Chapitre 27 La réalité virtuelle comme adjuvant des thérapies cognitivo-comportementales
Les données disponibles concernant les psychothérapies dans le jeu pathologique indiquent que, pour de nombreux patients, l’abstinence totale au jeu n’est pas un objectif raisonnable et réaliste (Ladouceur et al., 2003). En pratique, il apparaît nécessaire de pouvoir aider le patient à contrôler son comportement et ses pulsions de jeu, notamment en travaillant sur les situations à haut risque d’exposition à la tentation de jouer.
Dans les théories classiques du conditionnement, la « réaction à l’exposition aux stimuli » dépend de facteurs environnementaux, tels que les personnes présentes, les lieux de consommation, les signaux visuels et olfactifs, en rapport avec le comportement addictif. Ces facteurs ont été initialement mis en évidence expérimentalement pour des substances (Childress et al., 1993). Traditionnellement, l’exposition aux stimuli est réalisée par la présentation directe de la substance (Saladin, 2002), par des images ou des vidéos (Childress et al., 1999). Les résultats montrent que l’exposition progressive et répétée à des situations à haut risque de rechute associée aux thérapies cognitivo-comportementales permet d’augmenter la durée de la période d’abstinence et de diminuer le risque de rechute (Monti et al., 1999; Rohsenow et al., 2001).

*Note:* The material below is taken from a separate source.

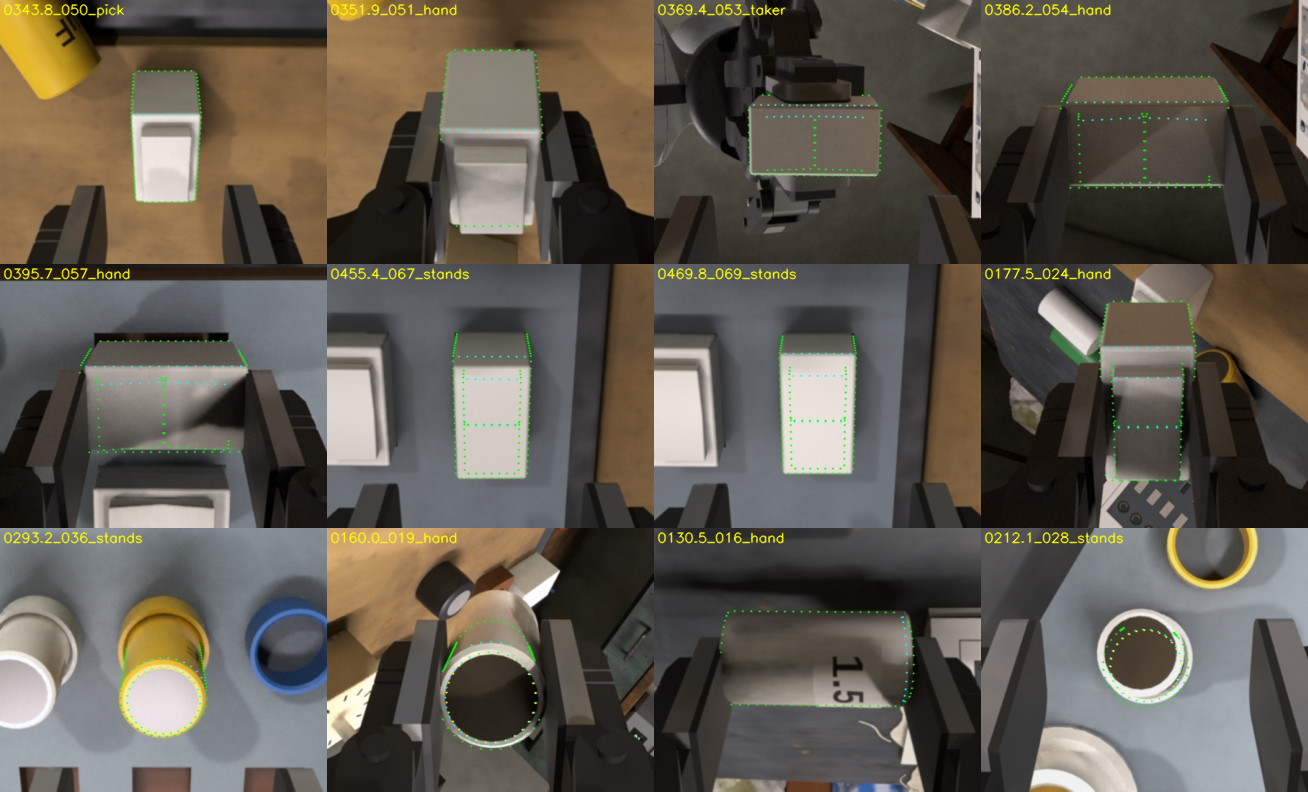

Dans ce contexte, il est important que les techniques psychothérapeutiques soient apprises, pratiquées et perfectionnées dans des environnements congruents et réalistes, telle qu’une immersion dans une scène virtuelle (Niaura, 2002). Pour reproduire une séquence d’exposition répétée dans le jeu pathologique, des chercheurs ont reproduit en laboratoire de véritables environnements de jeu réalistes, comme une salle de casino expérimentale à taille réelle (Sodano et Wulfert, 2010). Mais l’une des difficultés majeures réside dans le fait qu’il a été montré que les techniques d’exposition progressive ne devraient pas se limiter à un seul environnement et devraient se dérouler dans plusieurs lieux et contextes (Gunther et al., 1998), ce qui rend peu pertinente l’utilisation d’un seul lieu pour l’exposition.
L’exposition virtuelle est utilisée et évaluée avec succès en psychiatrie dans plusieurs troubles anxieux (Emmelkamp et al., 2002; Rothbaum et al., 2002; Rothbaum et al., 2001; Vincelli et al., 2001; Anderson et al., 2005). Les études montrent que ce traitement est alors particulièrement bien accepté, avec un taux de perdu de vue pendant la thérapie très faible et qu’il est au moins aussi efficace dans le traitement des troubles anxieux que les expositions en situation réelle.
Dans le traitement des troubles addictifs comme le jeu pathologique, la réalité virtuelle permettrait de placer les patients en situations immersives standardisées et reproductibles, permettant des expositions répétées avec la possibilité pour le thérapeute d’ajuster les variables d’environnement au fur et à mesure de la thérapie. La réalité virtuelle permet également d’exposer le patient à de nombreuses scènes et dans de nombreux environnements, ce qui semble être un pré-requis à une désensibilisation efficace (Chelonis et al., 1999). Le traitement semble également, de par son côté attractif et innovant, extrêmement bien accepté par les patients dépendants, avec un très faible taux de perdu de vue (Saladin et al., 2006).
Concernant l’exposition aux stimuli en réalité virtuelle, les premières études ont montré la capacité d’un environnement virtuel à provoquer le craving et une réaction à l’exposition aux stimuli, de manière au moins aussi efficace que l’exposition réelle (Kuntze et al., 2001). Les expositions virtuelles induisant du craving et une réponse ont été testées dans les dépendances à l’alcool (Bordnick et al., 2008), à la cocaïne (Saladin et al., 2006), aux amphétamines et au tabac (Bordnick et al., 2005).
Lee et ses collaborateurs (2008) ont montré l’intérêt de l’exposition virtuelle à l’alcool sur le déficit en compétence sociale et le déficit en stratégie de coping. La réalité virtuelle pourrait alors mettre le patient dans une multitude de contextes sociaux et émotionnels qui mimeraient des situations réalistes et lui permettrait dans chaque situation de travailler ses capacités d’adaptation à l’aide des thérapies cognitivo-comportementales.